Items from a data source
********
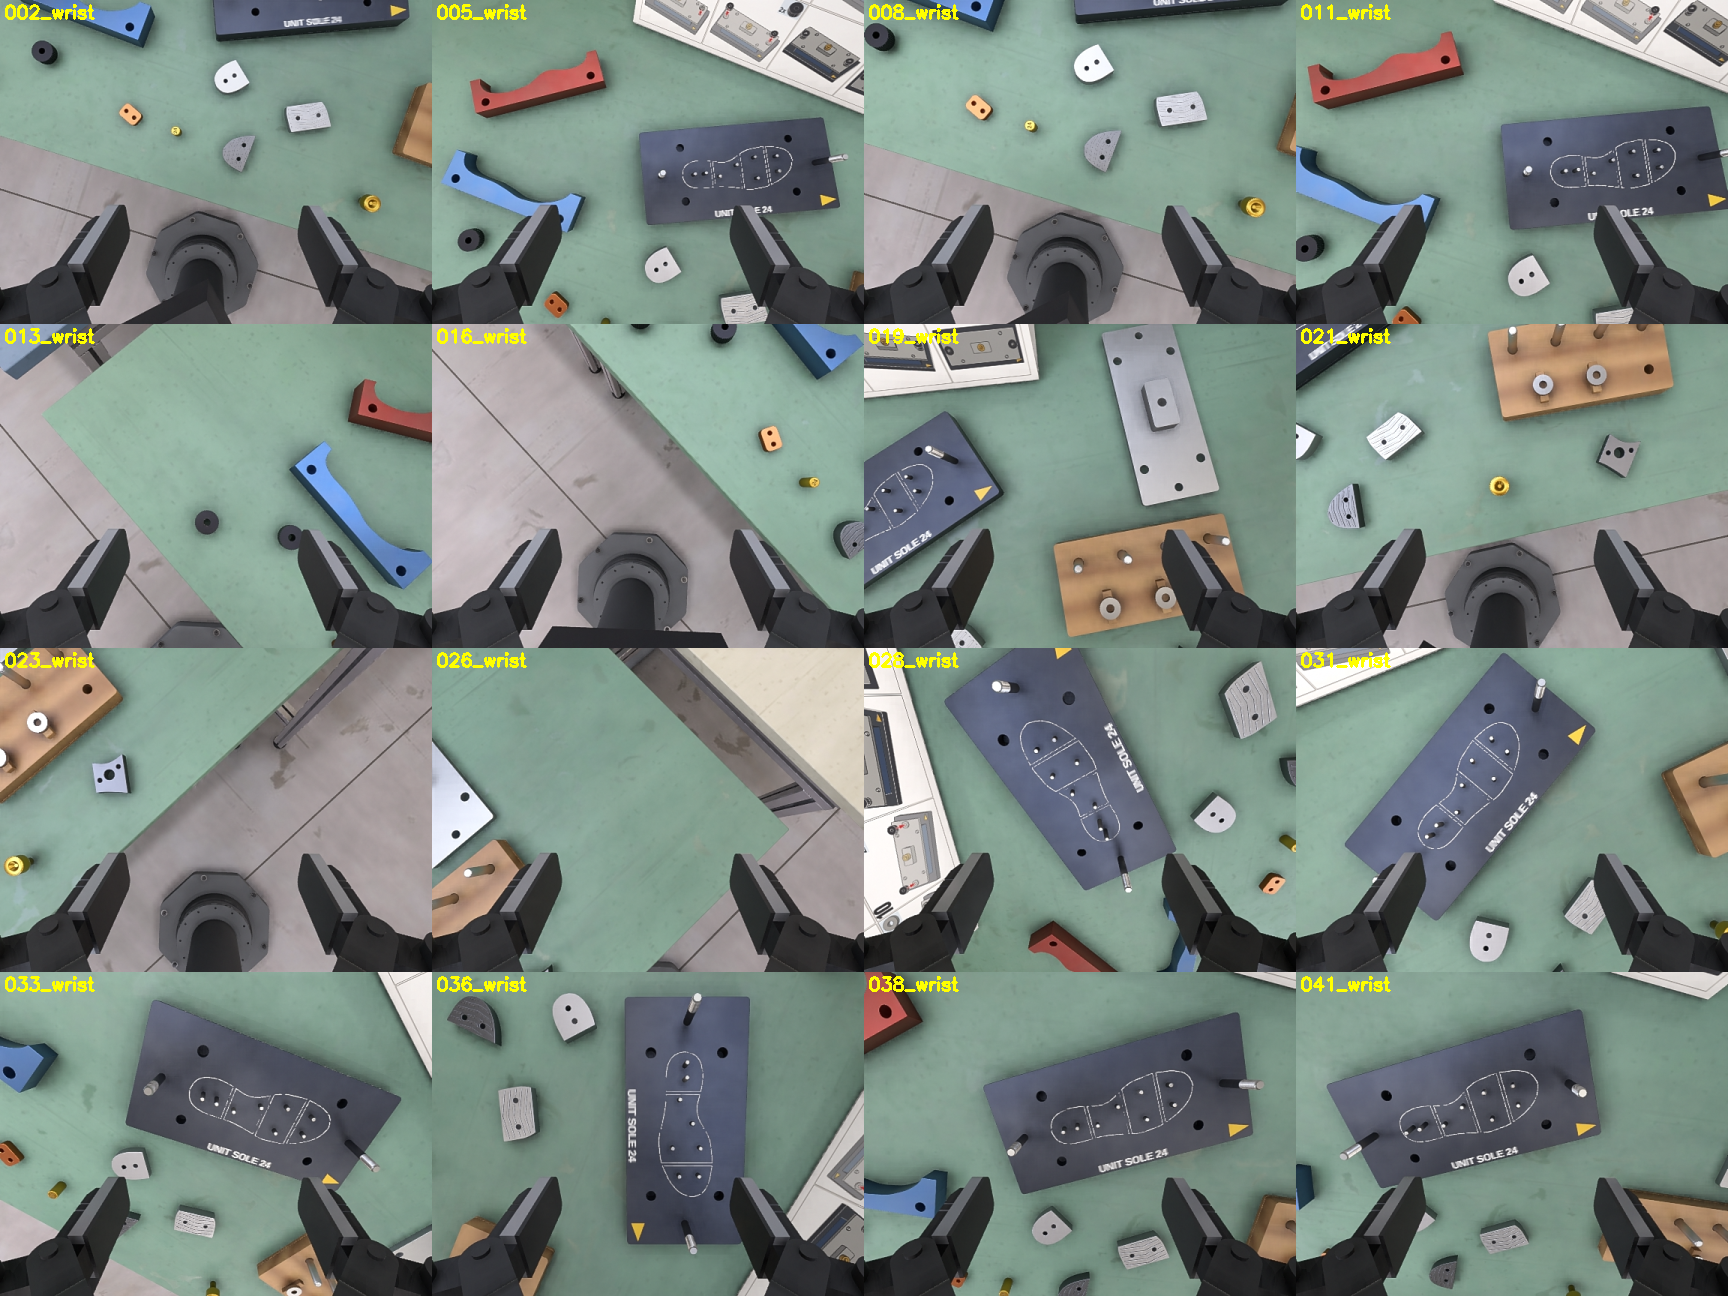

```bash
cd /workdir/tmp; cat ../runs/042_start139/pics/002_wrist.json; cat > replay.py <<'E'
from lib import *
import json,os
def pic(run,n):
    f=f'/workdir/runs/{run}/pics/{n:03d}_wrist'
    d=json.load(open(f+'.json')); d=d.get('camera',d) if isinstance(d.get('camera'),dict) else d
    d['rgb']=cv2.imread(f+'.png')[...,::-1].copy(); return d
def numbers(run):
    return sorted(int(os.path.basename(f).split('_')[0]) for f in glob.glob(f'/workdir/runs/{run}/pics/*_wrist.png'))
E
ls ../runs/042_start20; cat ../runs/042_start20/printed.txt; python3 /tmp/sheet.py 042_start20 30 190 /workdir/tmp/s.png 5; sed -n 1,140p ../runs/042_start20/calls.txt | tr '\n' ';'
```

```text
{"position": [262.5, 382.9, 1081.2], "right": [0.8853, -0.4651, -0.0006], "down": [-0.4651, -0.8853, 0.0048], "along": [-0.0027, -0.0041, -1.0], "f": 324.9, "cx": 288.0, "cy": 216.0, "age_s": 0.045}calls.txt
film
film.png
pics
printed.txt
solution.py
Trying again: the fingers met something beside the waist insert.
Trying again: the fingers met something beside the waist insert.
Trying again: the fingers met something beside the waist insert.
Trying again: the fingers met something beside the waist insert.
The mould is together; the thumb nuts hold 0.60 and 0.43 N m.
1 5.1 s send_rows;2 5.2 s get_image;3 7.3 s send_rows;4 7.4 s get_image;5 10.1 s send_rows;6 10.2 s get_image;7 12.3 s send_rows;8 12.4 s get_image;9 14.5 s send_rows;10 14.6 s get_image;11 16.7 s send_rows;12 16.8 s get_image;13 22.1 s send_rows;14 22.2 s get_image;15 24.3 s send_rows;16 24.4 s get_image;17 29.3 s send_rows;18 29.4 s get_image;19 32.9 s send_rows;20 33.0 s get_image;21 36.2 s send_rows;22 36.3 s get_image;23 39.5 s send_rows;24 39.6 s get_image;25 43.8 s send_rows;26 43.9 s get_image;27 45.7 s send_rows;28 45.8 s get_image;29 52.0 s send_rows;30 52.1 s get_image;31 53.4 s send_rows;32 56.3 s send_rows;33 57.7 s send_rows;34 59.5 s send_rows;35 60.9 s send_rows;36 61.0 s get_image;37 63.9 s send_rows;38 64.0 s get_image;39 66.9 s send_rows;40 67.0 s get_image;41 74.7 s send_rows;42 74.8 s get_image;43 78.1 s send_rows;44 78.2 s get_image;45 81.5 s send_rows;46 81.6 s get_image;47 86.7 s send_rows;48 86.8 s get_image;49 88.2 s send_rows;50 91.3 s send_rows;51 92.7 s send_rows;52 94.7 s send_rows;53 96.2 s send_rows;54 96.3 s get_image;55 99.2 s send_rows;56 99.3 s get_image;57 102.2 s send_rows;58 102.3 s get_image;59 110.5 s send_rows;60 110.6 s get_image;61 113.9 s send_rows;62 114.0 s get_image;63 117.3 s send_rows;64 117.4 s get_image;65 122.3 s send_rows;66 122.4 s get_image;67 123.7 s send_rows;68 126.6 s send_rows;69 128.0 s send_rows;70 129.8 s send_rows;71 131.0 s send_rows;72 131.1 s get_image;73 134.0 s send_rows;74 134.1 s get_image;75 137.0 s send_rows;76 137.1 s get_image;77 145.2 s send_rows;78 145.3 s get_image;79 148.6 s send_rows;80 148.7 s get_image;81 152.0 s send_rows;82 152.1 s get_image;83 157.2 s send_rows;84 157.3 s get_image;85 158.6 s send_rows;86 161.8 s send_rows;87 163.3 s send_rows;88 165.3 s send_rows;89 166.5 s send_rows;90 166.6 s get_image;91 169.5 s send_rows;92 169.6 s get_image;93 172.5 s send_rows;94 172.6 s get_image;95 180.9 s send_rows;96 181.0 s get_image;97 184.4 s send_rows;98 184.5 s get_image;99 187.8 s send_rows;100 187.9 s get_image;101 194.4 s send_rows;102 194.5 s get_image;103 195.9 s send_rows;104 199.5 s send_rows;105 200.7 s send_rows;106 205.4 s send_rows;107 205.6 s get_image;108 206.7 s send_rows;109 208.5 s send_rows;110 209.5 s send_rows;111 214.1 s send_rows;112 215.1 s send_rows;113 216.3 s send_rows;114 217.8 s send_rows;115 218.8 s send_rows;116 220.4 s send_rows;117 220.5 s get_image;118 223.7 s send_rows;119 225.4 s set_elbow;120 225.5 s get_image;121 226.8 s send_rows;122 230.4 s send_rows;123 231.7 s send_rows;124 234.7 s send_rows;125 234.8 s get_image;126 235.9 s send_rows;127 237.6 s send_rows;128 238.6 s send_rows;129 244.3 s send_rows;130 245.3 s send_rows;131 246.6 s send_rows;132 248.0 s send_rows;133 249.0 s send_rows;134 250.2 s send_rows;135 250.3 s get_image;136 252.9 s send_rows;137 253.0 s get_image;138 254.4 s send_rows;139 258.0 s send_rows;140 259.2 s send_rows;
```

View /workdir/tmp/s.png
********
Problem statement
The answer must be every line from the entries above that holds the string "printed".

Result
ls ../runs/042_start20; cat ../runs/042_start20/printed.txt; python3 /tmp/sheet.py 042_start20 30 190 /workdir/tmp/s.png 5; sed -n 1,140p ../runs/042_start20/calls.txt | tr '\n' ';'
printed.txt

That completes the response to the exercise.